Distro installation on Gigabyte GA-J1900N-D3V - SATA IDE mode problems

Hello all,

I’m attempting to install the FreePBX distro on a brand new Gigabyte GA-J1900N-D3V board. The UEFI BIOS this board originally came with had many issues with booting anything other than Windows 8; however the “F2” BIOS update seems to have resolved these issues.

I am using the Syba CF to SATA adapter and have a Transcend TS32GCF400 CF card installed. I was able to successfully install FreePBX on this configuration but have found that the BIOS intermittently detects the CF adapter. Placing the SATA controller into IDE mode fixes the BIOS detection issue, but makes the adapter invisible to the Anaconda installer. When I launch the FreePBX installer in advanced mode and get to the partition portion of the wizard, the only installation target available is the installation media.

The “CSM” compatibility function in the BIOS is turned on and all devices are set to Legacy mode, but I’ve tried multiple combinations of UEFI and Legacy with no luck.

This seems to be a driver issue with CentOS to me. My uninformed assumption would be that switching the SATA controller to IDE would make it even easier to detect from a compatibility standpoint. I found a forum post elsewhere that mentioned starting the installer with a “all-generic-ide” option of some sort. Is there any merit to that?

Any thoughts on this? Any assistance is much appreciated. Thank you!

I forgot to add that this is FreePBX Stable-5.211.65-11. Asterisk version doesn’t matter as in this case the problem is basic installation.

It should be noted that I was just able to install Ubuntu 14.04 LTS without any hardware detection issues with the same BIOS settings (IDE mode, CSM enabled, Legacy modes for all hardware). Is Ubuntu packaging more drivers that the FreePBX distro?

Just installed the latest version of FreePBX Distro last week. I have noticed that with FreePBX Distro, the hardware support is not … ideal. I had to use the “no RAID” mode on a Dell Optiplex 780 that had Intel hardware RAID enabled, just to see the LUN. (yes, I am aware that FreePBX is referring to software RAID) I also have had an issue where it doesn’t want to partition a completely empty drive, and had to switch over to command-line to create a partition (and thus a partition table) so that the installer would continue.

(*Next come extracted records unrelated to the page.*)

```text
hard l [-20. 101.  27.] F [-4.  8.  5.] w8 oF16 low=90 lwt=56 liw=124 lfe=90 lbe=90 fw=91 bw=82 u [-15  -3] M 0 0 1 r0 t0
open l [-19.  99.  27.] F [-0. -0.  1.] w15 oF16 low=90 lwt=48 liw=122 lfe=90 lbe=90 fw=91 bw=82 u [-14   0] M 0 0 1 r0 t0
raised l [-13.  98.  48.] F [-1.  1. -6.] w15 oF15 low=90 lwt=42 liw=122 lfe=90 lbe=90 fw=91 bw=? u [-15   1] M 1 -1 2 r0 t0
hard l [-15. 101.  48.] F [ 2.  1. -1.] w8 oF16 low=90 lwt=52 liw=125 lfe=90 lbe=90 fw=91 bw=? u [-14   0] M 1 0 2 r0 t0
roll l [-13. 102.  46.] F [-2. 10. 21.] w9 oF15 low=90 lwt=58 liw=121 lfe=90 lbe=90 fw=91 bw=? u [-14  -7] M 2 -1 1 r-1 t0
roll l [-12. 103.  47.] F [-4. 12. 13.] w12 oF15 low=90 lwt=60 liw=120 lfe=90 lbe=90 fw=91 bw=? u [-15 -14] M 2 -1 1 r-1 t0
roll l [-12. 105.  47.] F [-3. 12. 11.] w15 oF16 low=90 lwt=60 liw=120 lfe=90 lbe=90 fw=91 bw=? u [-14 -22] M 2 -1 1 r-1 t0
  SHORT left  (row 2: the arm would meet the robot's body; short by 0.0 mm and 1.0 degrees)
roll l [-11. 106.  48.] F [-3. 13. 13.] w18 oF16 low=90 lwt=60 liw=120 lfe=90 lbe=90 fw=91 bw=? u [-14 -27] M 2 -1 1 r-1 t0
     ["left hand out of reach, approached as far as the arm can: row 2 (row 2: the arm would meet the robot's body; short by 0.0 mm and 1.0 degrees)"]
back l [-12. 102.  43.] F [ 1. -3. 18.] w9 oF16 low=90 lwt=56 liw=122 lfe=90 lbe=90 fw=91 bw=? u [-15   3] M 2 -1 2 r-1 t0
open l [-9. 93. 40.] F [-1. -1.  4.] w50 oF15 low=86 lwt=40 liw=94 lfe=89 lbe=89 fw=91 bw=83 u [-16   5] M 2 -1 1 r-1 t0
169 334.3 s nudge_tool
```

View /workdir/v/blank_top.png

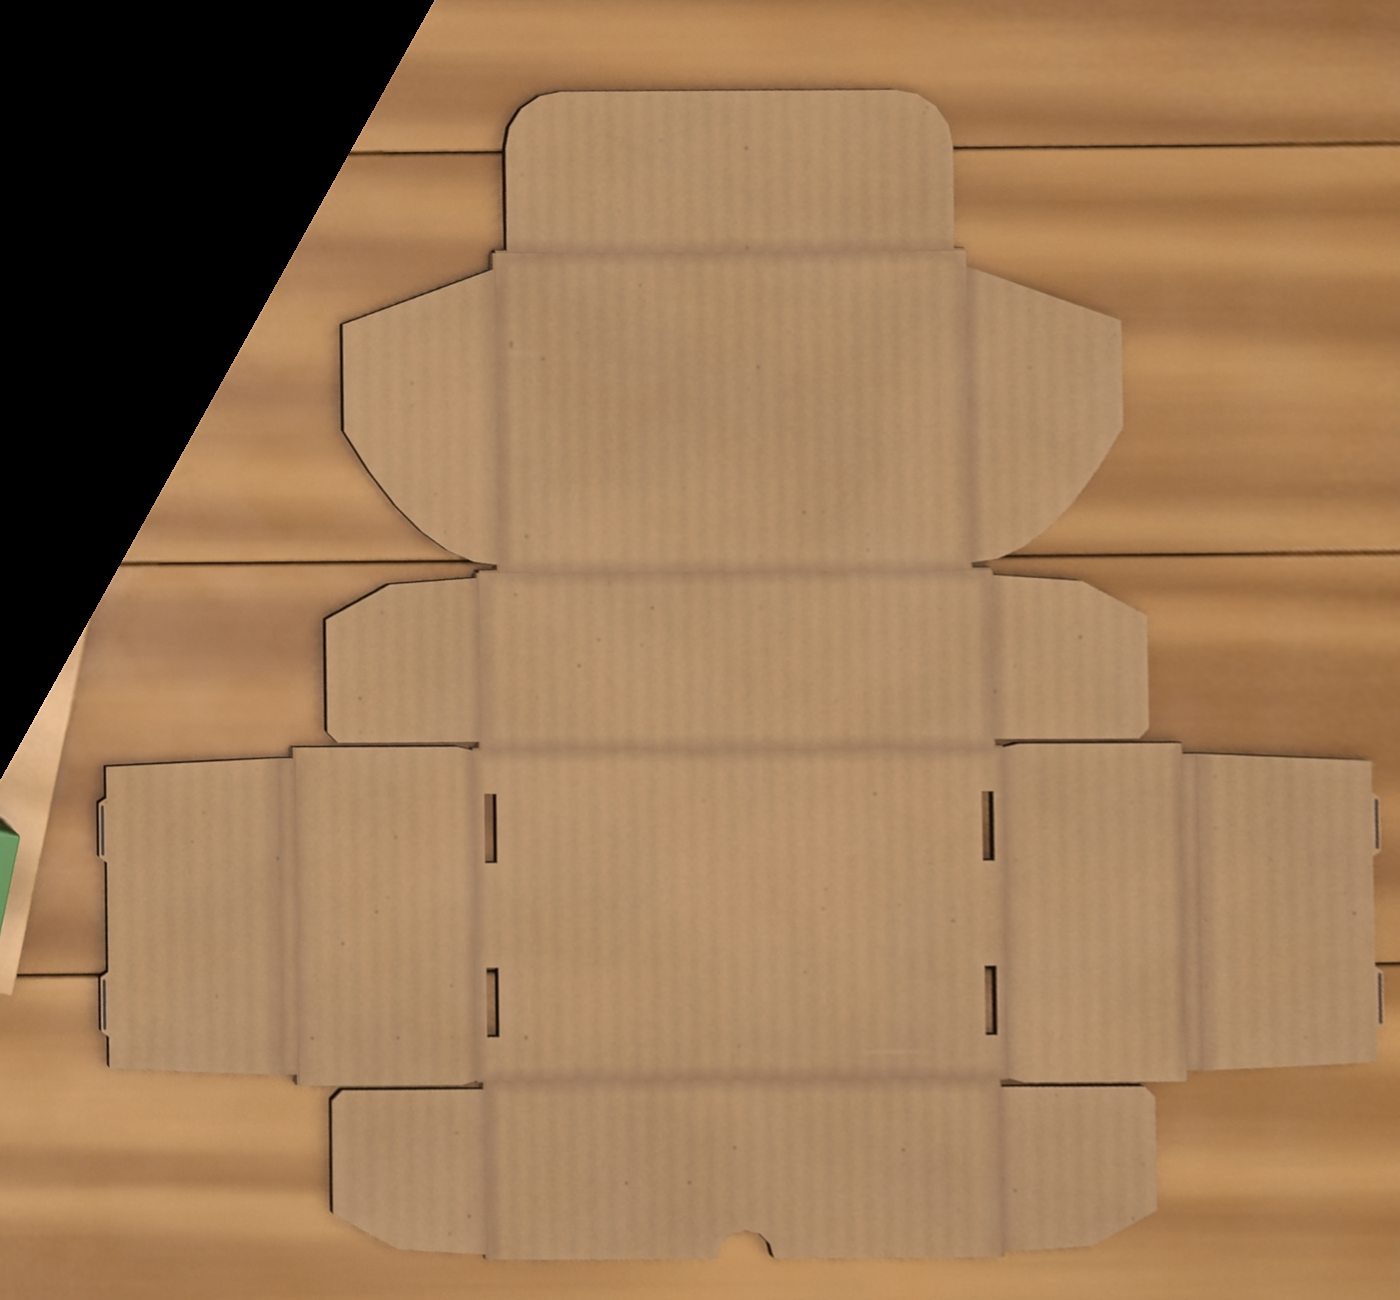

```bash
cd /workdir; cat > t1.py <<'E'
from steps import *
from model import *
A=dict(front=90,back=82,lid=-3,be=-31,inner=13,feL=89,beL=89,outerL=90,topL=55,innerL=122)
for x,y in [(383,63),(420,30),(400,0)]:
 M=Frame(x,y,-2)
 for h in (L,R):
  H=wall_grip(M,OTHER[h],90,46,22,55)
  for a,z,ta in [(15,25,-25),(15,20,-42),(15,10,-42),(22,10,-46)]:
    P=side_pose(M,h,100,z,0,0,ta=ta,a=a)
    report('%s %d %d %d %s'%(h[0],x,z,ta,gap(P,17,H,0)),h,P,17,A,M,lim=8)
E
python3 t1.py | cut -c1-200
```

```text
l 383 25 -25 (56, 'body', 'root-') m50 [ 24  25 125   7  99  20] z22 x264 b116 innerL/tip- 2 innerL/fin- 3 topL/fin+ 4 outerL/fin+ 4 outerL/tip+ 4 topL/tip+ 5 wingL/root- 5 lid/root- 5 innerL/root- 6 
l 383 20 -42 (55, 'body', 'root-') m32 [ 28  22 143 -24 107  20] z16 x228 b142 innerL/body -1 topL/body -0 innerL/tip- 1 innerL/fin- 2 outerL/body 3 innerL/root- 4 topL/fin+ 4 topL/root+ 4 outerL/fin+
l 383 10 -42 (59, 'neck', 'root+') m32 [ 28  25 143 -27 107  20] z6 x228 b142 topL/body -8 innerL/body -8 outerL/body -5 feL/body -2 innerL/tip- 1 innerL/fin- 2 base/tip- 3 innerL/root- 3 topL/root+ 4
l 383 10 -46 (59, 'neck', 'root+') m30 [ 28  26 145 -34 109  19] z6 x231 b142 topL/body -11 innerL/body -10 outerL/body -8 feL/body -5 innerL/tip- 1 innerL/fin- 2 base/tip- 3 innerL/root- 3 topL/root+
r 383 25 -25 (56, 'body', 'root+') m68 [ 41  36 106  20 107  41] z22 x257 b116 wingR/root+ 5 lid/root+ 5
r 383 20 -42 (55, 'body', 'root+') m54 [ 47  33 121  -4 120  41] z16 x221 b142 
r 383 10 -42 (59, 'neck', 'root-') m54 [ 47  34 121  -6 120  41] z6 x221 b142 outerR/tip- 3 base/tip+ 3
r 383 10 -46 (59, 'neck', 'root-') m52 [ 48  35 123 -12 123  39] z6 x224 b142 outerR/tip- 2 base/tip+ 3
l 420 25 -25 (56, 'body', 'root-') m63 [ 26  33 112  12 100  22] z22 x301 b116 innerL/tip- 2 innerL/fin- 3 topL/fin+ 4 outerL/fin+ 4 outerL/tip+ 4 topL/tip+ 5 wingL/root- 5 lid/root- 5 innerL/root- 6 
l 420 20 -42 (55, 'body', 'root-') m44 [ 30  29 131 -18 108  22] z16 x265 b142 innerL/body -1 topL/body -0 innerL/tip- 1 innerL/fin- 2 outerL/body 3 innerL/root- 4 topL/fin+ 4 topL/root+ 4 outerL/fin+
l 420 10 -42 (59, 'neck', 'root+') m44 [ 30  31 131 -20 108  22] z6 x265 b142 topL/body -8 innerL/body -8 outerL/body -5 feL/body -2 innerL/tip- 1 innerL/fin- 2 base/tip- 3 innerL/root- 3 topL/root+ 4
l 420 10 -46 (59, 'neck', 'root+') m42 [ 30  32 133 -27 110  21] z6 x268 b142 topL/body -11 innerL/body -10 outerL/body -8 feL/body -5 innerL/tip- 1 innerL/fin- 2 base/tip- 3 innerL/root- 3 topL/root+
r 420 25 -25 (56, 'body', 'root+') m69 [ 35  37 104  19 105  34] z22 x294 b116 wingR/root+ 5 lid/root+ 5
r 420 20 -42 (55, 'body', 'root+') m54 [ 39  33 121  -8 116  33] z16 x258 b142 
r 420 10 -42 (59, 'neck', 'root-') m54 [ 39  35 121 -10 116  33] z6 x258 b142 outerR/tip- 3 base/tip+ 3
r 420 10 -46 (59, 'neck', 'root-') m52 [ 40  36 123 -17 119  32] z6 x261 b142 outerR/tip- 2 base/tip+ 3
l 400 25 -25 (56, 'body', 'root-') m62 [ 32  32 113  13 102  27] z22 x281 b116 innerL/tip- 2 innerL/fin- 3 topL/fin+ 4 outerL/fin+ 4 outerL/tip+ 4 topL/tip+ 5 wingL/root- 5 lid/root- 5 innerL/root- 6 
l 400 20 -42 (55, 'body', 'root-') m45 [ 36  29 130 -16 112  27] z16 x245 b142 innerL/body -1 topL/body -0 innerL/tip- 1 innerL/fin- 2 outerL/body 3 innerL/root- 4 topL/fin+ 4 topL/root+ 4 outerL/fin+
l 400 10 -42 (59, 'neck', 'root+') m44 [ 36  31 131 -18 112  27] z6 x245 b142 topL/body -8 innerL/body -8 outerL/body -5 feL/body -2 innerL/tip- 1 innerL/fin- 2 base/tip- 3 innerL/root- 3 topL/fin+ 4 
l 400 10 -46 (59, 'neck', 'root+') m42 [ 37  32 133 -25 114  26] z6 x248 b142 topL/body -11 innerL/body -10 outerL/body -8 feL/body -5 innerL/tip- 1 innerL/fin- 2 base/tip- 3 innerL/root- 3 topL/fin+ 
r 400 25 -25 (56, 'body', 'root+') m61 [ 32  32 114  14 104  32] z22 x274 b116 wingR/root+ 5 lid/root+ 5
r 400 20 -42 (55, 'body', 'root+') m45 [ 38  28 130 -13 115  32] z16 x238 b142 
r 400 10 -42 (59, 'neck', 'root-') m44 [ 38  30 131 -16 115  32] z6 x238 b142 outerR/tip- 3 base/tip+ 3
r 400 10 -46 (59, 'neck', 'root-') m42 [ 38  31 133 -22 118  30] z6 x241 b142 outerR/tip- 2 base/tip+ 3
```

Do either of these suggestions help? The CF to SATA adapter not showing up in the BIOS seems rather suspicious. I have heard that CF to IDE / SATA adapters can be pretty flaky, depending upon the chipset in the CF card. Specifically, I have a Transcend -> IDE setup that kept throwing errors.

I recommend you go with a mSATA -> SATA adapter and a mSATA card, if you’re looking for a really small solution.